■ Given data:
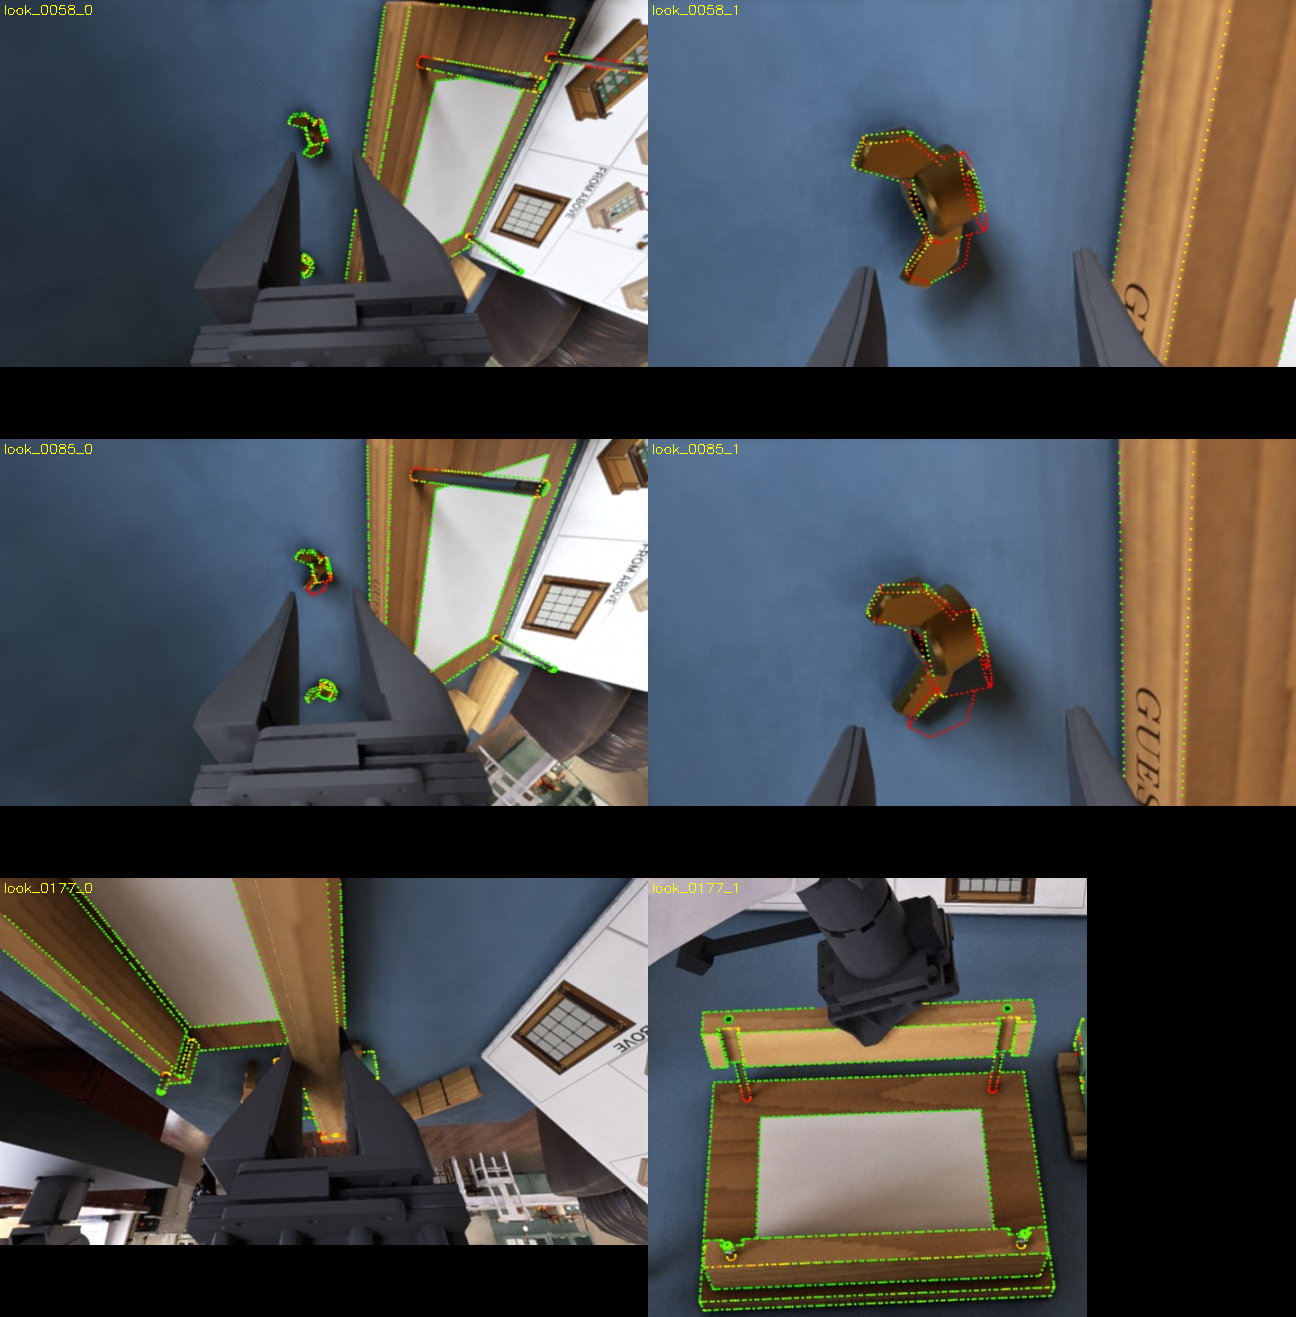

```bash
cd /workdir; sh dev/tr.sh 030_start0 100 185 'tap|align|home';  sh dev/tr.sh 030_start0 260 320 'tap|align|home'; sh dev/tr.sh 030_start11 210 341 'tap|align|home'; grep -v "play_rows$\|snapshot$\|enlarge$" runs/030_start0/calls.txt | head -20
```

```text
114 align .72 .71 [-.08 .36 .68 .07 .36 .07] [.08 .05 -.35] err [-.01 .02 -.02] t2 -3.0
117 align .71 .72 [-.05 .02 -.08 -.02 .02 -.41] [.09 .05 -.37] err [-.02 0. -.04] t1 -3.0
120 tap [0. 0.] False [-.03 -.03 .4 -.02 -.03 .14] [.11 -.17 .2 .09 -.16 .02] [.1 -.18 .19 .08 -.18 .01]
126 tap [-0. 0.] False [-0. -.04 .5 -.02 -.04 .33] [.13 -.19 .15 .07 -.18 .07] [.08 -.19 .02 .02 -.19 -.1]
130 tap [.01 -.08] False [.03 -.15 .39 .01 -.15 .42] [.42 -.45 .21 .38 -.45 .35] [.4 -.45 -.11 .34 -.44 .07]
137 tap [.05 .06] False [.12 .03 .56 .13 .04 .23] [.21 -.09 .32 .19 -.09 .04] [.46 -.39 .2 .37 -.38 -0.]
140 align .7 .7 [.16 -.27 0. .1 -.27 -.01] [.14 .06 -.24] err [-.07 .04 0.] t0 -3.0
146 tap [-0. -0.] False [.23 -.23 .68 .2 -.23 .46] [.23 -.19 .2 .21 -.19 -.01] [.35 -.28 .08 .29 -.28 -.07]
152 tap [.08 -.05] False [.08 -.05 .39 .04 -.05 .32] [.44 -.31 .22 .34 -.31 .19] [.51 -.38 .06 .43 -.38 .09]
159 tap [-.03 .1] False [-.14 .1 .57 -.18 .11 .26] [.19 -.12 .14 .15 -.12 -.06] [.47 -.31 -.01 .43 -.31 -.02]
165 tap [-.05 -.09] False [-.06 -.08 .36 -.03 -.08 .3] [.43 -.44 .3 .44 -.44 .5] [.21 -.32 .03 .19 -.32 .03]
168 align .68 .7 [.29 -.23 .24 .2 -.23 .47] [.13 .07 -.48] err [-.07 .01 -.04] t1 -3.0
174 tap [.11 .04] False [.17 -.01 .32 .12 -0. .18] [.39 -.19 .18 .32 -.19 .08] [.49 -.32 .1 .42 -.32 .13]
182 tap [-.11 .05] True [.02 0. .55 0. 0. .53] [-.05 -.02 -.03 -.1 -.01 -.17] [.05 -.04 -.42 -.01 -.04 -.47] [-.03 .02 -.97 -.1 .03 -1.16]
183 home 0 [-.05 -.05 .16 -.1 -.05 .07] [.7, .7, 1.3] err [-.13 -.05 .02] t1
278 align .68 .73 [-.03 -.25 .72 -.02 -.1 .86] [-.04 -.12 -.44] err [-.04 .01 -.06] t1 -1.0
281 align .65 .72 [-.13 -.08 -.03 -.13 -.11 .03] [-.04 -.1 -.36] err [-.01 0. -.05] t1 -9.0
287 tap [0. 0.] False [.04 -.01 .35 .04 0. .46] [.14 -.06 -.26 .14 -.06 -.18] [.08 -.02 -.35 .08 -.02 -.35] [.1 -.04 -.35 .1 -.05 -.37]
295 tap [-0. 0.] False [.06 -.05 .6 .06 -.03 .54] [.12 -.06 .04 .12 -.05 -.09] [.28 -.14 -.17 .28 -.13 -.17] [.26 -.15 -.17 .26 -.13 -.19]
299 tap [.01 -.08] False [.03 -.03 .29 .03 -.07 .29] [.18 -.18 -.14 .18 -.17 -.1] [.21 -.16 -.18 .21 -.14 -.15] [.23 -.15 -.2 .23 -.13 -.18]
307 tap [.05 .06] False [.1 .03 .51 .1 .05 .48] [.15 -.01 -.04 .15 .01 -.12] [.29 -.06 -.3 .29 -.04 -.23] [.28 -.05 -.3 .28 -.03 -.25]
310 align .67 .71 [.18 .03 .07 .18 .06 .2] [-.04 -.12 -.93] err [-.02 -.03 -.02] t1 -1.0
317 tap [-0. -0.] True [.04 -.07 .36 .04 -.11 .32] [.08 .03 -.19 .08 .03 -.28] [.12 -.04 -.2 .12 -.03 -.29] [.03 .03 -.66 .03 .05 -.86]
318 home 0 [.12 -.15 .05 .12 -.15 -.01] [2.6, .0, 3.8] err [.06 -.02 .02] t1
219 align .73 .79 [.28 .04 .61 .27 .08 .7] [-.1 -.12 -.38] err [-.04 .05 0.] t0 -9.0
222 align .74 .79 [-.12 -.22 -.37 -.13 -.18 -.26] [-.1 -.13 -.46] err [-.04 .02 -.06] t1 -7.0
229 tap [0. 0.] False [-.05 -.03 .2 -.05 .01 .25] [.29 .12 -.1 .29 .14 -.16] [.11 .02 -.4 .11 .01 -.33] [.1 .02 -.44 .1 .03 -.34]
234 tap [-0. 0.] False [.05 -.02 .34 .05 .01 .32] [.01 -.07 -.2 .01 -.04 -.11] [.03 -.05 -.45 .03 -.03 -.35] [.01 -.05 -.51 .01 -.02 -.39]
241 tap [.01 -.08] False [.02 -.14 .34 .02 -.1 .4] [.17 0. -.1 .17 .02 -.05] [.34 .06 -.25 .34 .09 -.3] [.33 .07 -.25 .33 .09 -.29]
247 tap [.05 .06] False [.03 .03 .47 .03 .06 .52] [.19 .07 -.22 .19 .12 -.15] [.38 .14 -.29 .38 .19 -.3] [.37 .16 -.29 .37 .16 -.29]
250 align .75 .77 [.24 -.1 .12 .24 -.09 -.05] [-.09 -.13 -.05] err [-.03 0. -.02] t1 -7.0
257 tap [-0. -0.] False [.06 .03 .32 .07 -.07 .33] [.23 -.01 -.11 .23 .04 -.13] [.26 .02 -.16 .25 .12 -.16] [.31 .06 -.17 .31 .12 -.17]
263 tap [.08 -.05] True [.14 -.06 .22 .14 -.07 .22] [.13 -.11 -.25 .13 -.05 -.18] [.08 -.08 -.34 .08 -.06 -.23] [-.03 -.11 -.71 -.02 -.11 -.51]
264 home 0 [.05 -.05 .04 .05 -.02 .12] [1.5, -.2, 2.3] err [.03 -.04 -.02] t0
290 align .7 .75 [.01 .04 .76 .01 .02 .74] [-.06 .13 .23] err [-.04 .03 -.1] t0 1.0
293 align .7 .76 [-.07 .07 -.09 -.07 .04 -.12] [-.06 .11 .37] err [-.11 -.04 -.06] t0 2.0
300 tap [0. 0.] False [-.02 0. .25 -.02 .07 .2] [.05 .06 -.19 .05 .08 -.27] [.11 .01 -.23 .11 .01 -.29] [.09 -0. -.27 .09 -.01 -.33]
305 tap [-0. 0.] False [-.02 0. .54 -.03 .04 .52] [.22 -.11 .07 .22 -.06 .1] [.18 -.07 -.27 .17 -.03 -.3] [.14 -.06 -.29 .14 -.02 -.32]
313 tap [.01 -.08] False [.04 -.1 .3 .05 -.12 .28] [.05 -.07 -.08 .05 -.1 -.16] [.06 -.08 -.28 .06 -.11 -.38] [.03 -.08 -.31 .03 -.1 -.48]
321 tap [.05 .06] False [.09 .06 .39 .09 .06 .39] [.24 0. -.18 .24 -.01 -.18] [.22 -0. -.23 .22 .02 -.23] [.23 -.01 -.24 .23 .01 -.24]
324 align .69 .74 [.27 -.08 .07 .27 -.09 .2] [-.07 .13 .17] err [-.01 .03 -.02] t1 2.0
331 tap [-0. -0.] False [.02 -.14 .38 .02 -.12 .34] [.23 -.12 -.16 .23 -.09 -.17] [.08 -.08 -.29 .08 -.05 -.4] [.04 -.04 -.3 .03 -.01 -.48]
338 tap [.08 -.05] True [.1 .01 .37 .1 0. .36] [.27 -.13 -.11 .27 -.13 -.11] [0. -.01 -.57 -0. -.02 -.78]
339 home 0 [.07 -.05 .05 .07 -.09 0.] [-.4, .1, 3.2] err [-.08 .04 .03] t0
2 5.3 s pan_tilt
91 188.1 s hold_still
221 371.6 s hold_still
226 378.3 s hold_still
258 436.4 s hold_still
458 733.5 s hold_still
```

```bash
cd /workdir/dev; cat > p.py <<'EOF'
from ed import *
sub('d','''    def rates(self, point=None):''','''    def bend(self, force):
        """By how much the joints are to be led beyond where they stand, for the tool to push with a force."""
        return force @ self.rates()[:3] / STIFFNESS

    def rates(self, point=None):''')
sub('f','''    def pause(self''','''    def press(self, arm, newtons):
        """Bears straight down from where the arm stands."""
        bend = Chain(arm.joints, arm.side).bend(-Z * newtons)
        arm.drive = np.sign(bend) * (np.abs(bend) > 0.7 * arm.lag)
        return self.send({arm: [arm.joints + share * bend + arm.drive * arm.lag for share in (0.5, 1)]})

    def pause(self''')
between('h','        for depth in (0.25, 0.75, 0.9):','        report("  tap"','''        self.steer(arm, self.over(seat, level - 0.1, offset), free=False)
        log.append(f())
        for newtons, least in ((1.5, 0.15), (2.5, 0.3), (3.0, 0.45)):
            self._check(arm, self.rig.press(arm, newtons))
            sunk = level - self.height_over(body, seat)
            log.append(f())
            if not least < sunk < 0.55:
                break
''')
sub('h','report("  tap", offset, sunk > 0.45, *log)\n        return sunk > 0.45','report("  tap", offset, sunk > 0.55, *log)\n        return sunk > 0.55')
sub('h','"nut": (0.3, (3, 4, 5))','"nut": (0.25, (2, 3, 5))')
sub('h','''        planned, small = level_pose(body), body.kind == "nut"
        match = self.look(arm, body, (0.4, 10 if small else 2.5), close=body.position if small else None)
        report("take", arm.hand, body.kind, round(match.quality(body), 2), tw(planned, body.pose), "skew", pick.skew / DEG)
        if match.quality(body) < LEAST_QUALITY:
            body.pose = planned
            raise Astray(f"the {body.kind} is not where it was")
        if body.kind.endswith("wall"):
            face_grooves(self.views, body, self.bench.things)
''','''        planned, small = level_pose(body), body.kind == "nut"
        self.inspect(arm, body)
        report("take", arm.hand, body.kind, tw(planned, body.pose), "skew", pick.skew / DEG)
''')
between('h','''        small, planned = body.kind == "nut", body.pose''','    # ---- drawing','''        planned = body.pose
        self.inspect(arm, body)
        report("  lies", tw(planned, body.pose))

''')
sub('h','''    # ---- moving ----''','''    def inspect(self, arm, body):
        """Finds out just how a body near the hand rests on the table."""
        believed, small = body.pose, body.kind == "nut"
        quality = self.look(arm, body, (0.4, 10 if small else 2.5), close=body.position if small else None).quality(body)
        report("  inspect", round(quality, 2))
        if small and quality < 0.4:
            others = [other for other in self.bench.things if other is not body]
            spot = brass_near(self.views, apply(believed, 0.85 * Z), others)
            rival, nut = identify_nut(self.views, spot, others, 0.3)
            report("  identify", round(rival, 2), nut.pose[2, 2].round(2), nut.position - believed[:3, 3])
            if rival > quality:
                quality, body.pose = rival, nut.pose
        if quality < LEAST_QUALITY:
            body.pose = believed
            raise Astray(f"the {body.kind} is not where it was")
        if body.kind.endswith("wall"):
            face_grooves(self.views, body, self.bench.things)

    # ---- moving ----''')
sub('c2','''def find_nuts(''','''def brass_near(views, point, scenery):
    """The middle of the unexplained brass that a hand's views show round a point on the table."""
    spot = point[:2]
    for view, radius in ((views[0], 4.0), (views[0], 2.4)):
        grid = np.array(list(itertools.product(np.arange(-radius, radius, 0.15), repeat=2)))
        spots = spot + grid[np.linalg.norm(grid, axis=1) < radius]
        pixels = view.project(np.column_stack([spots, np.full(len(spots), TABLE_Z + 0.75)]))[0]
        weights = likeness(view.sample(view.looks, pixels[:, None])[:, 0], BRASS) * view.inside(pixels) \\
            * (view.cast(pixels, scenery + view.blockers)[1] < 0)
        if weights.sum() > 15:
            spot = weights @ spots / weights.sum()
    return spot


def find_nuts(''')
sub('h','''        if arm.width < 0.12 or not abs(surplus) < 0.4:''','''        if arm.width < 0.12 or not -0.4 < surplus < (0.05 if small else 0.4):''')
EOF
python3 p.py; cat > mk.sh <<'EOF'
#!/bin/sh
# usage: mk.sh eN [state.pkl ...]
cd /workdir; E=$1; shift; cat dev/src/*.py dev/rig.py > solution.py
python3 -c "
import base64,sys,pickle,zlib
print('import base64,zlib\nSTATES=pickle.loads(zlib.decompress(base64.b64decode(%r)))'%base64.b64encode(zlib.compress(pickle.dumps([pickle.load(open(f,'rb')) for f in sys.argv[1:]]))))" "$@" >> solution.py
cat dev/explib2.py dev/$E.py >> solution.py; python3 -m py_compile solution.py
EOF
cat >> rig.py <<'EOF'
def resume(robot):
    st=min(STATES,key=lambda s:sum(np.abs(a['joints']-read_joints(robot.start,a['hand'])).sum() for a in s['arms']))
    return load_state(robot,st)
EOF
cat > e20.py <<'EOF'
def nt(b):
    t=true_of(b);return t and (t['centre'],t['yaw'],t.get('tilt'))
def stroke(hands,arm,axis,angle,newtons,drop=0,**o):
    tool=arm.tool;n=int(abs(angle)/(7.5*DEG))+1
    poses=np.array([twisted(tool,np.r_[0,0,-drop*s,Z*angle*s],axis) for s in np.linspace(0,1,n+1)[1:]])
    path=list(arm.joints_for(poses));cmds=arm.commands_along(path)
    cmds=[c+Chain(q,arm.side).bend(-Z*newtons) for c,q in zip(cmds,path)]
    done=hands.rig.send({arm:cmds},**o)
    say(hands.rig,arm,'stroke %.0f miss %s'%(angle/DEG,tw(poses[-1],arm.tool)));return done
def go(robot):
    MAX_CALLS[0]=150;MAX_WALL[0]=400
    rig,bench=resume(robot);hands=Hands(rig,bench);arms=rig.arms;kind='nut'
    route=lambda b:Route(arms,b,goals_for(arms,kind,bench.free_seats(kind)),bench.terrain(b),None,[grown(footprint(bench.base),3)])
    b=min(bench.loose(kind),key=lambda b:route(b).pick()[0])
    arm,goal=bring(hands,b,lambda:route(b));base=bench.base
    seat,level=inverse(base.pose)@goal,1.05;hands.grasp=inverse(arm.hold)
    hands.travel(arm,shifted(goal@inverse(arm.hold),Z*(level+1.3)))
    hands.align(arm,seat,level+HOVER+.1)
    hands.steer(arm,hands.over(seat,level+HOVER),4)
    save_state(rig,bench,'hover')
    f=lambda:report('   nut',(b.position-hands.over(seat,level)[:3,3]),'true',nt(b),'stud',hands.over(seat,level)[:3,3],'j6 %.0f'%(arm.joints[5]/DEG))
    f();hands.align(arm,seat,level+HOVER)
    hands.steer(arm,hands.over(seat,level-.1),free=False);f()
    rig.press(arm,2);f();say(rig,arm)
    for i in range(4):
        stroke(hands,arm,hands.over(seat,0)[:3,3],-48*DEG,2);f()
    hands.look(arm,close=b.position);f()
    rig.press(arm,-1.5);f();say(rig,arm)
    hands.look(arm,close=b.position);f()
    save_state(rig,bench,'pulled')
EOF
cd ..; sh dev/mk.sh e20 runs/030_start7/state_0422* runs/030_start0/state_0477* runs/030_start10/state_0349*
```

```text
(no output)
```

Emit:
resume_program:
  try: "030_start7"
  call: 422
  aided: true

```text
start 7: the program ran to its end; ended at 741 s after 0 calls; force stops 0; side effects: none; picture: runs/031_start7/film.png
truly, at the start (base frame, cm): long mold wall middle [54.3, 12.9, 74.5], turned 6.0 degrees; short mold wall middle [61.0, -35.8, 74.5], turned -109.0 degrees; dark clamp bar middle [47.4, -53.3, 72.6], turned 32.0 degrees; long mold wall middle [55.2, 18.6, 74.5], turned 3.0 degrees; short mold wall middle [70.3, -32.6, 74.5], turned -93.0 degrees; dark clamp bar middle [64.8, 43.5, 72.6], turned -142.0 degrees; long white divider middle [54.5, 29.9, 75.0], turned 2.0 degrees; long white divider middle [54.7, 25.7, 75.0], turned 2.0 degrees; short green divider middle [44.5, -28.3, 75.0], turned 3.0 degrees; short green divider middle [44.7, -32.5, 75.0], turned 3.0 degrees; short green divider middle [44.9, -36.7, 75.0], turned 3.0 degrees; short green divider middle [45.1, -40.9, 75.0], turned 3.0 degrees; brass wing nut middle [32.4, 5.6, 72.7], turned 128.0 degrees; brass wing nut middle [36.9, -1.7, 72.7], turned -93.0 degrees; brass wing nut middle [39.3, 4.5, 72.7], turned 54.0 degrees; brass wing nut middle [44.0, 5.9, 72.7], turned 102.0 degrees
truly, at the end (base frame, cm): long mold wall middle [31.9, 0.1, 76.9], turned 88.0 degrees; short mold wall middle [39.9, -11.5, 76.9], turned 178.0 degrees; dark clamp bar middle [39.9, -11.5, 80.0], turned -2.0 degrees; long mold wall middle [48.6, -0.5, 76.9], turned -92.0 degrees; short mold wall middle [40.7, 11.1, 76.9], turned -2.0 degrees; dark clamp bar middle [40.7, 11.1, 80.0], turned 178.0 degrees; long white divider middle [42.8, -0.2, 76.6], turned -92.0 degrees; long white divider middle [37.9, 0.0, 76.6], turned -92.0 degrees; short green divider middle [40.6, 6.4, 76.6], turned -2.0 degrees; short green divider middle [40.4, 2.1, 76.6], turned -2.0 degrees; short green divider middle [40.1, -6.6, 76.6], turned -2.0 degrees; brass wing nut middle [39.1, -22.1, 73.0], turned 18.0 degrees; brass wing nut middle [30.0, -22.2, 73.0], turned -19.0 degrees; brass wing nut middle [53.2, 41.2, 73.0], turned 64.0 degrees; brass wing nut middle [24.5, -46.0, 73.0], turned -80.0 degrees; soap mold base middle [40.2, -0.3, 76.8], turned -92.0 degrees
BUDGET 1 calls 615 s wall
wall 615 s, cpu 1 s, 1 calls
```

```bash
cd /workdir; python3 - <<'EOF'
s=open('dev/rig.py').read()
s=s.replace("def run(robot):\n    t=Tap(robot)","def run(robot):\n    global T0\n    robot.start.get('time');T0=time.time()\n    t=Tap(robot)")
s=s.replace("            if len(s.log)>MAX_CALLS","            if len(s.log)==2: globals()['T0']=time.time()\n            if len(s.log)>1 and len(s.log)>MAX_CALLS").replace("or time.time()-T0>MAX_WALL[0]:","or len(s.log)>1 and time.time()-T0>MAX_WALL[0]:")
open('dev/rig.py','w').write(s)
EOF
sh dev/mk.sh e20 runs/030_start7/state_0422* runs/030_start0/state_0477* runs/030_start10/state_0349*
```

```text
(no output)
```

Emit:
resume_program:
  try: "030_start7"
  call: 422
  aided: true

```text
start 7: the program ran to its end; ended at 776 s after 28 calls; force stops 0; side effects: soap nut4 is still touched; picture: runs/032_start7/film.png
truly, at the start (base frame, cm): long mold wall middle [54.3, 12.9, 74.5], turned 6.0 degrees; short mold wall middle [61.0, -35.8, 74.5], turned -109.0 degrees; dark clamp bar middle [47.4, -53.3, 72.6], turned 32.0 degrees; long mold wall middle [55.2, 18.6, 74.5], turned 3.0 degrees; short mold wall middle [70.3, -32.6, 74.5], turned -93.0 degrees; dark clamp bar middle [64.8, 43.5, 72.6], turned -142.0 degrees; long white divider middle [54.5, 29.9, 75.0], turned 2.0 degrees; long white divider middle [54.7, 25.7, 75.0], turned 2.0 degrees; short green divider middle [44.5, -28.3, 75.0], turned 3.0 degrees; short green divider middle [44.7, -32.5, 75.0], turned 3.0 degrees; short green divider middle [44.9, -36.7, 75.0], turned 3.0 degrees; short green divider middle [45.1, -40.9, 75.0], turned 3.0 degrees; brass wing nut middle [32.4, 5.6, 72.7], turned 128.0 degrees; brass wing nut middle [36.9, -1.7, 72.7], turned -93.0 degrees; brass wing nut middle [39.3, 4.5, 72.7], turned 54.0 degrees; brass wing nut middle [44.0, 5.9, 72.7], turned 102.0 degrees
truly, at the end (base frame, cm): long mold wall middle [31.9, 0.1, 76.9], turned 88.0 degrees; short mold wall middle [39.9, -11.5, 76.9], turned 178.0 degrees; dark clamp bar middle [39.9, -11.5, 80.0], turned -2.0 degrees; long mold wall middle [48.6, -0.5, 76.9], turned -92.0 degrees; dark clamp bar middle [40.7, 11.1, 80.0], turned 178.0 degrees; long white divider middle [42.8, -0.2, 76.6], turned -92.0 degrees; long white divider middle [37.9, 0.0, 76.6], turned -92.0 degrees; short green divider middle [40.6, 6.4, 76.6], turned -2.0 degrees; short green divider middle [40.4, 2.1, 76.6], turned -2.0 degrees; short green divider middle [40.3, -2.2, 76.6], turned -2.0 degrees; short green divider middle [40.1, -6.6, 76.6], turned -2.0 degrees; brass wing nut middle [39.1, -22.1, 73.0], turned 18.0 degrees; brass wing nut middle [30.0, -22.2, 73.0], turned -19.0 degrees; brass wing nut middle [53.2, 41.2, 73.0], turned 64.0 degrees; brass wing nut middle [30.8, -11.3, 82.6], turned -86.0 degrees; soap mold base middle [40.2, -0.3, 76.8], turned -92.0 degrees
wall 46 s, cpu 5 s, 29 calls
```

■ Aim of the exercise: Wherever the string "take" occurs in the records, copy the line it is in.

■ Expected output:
        report("take", arm.hand, body.kind, round(match.quality(body), 2), tw(planned, body.pose), "skew", pick.skew / DEG)
        report("take", arm.hand, body.kind, tw(planned, body.pose), "skew", pick.skew / DEG)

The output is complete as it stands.